Every great historian revises history in his or her own way. Eric Hobsbawm replaced narratives about the making of the modern world that focused relentlessly on the political games played by powerful men with a rich tapestry of social and economic history. Gerda Lerner explained how women defied patriarchal rule with everyday acts of resistance and public confrontations. W.E.B. Du Bois, John Hope Franklin, and Ira Berlin made it impossible to write US history without understanding the pivotal role of African Americans, enslaved and free.
For nearly half a century, Eric Foner has been challenging and overturning the benighted assertions made about the most studied and contentious period in US history. Nothing has been more important to the development of American society and politics than the Civil War and Reconstruction. Yet until the 1960s, most influential scholars conceived of the era as a sad departure from America’s grand march of progress toward political liberty and economic plenty. They claimed that the “war between the states” could have been avoided if sage voices of compromise had only been able to silence the hotheaded abolitionists and their secessionist counterparts. Their view of Reconstruction tended to be even more wrongheaded, rendering a decade of biracial democracy as an era dominated by vengeful Yankees who headed south to stir up racial antagonisms, echoing the pro–Ku Klux Klan narrative of D.W. Griffith’s The Birth of a Nation.
Foner has dedicated his career to demolishing these assumptions about how the Civil War happened and how the victors shaped what came after. Inspired by the black freedom movement of the 1960s and its successors, he has demonstrated, perhaps more than any other historian of his generation, how central emancipation was to the political conflicts that eventually exploded into civil war. In his most influential work, Reconstruction: America’s Unfinished Revolution, published in 1988, he showed that the struggle for equality and freedom continued long after the Confederacy died, even if its victories were frustratingly incomplete.

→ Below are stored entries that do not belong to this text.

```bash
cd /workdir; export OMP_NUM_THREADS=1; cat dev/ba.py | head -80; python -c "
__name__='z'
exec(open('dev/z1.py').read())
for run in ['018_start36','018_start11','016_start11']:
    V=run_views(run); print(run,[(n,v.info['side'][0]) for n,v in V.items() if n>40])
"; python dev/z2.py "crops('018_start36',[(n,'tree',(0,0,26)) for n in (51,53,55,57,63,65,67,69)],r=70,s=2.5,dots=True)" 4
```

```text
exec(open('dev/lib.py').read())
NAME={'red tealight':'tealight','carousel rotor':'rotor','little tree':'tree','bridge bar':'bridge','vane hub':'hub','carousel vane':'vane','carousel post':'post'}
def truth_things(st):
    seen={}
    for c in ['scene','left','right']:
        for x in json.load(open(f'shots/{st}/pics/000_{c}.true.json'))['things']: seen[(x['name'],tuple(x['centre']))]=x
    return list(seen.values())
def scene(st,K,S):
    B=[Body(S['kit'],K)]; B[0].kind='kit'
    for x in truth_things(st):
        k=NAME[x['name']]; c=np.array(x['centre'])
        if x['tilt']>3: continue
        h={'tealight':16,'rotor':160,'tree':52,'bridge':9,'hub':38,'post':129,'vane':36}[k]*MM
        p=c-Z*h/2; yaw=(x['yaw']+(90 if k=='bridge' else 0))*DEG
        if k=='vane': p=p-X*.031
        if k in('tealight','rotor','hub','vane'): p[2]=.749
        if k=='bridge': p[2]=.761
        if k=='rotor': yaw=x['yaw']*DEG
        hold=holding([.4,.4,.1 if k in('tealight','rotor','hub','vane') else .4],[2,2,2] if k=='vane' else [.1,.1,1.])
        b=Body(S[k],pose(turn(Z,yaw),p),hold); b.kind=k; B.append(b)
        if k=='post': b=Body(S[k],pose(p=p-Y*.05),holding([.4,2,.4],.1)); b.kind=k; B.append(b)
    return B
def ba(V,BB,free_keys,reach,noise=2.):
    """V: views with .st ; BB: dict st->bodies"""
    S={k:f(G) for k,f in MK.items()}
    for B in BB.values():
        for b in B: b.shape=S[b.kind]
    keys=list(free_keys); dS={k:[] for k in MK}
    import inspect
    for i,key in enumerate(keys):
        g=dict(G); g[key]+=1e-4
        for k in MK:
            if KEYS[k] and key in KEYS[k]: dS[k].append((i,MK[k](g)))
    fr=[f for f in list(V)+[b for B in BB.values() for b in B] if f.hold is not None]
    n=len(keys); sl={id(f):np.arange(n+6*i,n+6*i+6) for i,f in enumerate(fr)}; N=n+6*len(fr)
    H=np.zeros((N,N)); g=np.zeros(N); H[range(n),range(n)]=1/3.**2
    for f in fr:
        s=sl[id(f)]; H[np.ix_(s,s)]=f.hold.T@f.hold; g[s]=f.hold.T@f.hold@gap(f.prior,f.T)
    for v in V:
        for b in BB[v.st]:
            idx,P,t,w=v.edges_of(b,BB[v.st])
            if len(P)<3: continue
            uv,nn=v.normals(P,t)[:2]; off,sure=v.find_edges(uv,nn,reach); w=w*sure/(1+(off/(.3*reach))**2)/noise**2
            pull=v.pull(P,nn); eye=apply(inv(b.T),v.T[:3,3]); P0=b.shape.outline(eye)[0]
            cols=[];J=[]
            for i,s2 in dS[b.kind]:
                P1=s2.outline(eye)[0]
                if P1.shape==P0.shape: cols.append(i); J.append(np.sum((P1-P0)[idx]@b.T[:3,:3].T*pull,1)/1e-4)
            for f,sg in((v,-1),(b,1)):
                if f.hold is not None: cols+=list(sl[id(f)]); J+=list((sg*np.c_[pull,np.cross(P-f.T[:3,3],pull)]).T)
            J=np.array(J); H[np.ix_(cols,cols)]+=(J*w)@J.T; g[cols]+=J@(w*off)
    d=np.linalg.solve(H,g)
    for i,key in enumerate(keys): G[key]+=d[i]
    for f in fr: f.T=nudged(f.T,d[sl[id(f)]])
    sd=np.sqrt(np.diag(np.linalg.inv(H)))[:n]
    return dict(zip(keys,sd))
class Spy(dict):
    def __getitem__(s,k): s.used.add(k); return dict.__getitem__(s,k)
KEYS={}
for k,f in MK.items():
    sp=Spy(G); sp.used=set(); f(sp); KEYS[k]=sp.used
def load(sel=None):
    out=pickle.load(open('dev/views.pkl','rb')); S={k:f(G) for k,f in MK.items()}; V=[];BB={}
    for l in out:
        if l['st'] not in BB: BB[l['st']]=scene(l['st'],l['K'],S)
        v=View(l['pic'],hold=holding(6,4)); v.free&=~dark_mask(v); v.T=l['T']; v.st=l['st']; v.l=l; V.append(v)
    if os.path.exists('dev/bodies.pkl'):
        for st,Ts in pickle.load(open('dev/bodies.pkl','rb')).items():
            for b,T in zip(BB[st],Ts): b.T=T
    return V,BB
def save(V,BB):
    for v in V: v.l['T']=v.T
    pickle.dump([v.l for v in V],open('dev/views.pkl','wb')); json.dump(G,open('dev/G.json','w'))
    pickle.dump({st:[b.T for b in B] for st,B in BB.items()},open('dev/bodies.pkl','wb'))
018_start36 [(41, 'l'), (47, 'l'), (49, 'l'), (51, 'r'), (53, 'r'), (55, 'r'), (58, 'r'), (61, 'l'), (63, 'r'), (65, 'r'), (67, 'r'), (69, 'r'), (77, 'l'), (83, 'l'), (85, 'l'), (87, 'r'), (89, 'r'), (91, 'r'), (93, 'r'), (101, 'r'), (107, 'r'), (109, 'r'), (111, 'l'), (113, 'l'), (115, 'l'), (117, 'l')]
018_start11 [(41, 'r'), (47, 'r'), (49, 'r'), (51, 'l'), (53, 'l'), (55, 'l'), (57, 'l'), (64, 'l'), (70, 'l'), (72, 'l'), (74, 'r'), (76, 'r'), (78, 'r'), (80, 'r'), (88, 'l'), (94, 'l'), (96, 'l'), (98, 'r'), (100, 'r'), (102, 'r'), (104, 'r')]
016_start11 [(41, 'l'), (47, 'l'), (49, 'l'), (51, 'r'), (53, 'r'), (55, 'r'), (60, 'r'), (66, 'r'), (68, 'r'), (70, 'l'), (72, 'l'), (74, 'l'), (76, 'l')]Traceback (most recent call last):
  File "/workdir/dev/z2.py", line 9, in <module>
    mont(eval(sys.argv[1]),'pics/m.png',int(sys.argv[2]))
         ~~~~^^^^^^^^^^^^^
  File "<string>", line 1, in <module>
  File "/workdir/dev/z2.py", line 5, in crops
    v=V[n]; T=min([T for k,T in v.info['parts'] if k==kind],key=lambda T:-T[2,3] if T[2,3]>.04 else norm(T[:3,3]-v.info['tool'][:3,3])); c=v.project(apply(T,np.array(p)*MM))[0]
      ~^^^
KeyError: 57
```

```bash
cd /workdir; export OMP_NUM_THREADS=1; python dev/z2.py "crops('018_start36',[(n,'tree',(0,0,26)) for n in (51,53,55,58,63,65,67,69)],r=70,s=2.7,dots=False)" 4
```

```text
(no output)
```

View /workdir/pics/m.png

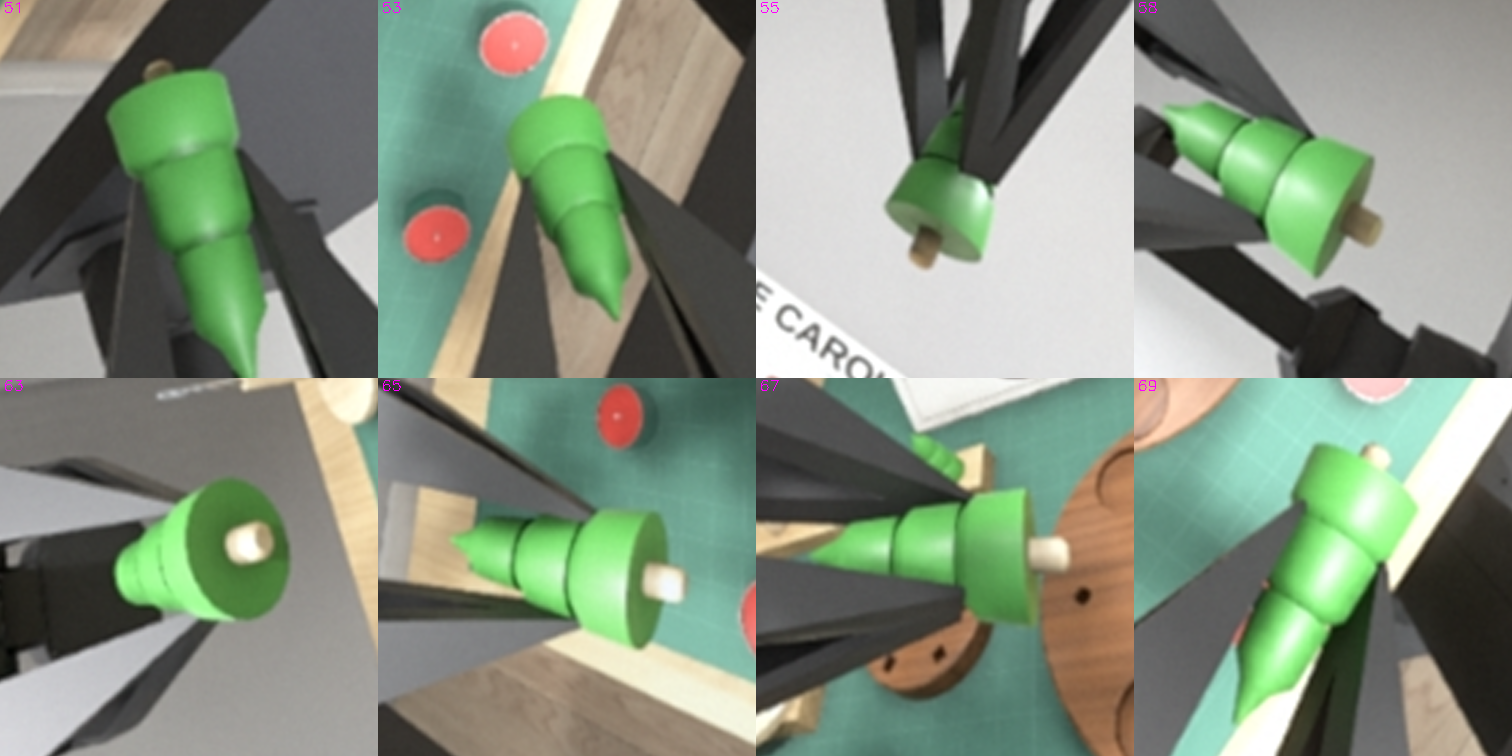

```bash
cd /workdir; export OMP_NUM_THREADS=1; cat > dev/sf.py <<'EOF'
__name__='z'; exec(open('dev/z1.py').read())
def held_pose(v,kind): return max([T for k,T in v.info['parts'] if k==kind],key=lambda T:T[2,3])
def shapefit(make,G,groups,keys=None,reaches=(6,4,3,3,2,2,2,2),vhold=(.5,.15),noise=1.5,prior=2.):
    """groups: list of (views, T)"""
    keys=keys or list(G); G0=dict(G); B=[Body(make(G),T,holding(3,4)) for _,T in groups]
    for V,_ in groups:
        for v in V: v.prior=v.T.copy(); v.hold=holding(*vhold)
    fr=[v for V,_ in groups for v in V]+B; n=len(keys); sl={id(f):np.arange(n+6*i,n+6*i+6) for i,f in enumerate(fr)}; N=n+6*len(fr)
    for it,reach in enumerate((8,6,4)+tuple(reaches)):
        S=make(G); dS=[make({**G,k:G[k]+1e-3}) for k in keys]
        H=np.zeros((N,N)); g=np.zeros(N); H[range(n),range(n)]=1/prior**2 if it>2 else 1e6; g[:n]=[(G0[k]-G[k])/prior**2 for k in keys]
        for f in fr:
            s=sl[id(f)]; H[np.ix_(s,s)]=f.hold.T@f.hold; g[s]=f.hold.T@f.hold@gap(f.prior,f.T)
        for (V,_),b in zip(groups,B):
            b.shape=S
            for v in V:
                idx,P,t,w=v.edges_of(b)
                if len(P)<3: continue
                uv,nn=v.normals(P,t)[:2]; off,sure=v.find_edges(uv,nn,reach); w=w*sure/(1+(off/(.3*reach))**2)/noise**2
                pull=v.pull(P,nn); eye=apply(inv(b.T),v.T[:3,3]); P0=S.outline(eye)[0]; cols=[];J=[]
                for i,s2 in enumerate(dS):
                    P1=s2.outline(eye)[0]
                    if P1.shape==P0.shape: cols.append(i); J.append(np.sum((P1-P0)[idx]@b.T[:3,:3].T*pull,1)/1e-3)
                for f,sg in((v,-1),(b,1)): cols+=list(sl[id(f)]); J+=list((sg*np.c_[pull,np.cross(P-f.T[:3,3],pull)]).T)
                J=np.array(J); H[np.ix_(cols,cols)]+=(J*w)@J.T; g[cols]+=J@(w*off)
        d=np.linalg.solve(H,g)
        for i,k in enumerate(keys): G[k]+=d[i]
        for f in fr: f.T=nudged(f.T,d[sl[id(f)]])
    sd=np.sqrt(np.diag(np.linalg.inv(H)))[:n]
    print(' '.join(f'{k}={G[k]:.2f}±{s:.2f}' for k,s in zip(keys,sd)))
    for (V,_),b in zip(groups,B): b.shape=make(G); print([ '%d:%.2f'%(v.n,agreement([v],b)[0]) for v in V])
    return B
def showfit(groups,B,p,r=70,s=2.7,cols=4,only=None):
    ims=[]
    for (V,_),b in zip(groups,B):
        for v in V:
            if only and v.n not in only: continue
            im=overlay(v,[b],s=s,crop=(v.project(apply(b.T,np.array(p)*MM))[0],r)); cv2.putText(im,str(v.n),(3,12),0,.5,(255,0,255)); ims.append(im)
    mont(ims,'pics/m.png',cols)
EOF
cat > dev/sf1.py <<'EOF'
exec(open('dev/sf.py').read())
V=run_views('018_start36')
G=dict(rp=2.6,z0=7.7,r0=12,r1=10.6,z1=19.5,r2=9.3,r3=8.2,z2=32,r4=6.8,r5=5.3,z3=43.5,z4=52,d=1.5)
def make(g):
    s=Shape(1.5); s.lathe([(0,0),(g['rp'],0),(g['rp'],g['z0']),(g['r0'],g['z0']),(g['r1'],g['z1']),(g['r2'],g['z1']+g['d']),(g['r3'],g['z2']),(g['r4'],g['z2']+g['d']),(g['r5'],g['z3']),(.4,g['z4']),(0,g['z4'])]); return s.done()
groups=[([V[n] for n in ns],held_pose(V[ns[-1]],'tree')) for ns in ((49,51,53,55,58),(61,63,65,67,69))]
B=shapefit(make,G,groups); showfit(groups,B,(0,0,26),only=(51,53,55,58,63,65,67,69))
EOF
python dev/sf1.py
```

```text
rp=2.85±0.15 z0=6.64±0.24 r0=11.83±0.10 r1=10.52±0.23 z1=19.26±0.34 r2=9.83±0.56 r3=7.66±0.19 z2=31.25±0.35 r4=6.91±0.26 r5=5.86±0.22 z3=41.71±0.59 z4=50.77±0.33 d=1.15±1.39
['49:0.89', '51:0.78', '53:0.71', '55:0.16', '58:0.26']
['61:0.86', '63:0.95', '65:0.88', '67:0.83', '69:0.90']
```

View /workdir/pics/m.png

The Second Founding, his new book about the trio of landmark constitutional amendments all ratified less than five years after Lee’s surrender, demonstrates his talent at unearthing insights about the Civil War and Reconstruction eras, in particular how Americans defined and acted on the ideals of freedom and democracy. It’s a slim volume that synthesizes the vast library of works devoted to Reconstruction. But he uses that rich scholarship to highlight the radicalism of the 13th, 14th, and 15th Amendments and how, over the past 150 years, clever and powerful conservatives have diligently sought to undermine their egalitarian promise. As Foner reminds us, the “key elements of the second founding, including birthright citizenship, equal protection of the laws, and the right to vote, remain highly contested…. Rights can be gained, and rights can be taken away.”